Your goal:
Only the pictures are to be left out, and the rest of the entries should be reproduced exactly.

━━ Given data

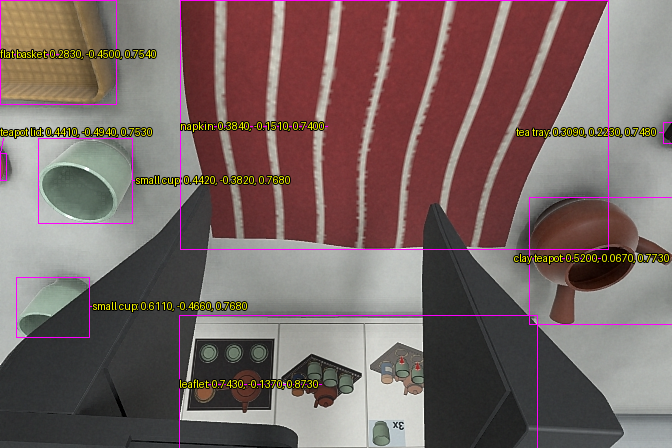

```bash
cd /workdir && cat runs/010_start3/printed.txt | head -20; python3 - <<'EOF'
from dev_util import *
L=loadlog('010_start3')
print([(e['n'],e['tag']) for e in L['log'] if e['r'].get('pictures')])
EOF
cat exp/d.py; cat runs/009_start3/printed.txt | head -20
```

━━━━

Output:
```bash
cd /workdir && cat runs/010_start3/printed.txt | head -20; python3 - <<'EOF'
from dev_util import *
L=loadlog('010_start3')
print([(e['n'],e['tag']) for e in L['log'] if e['r'].get('pictures')])
EOF
cat exp/d.py; cat runs/009_start3/printed.txt | head -20
```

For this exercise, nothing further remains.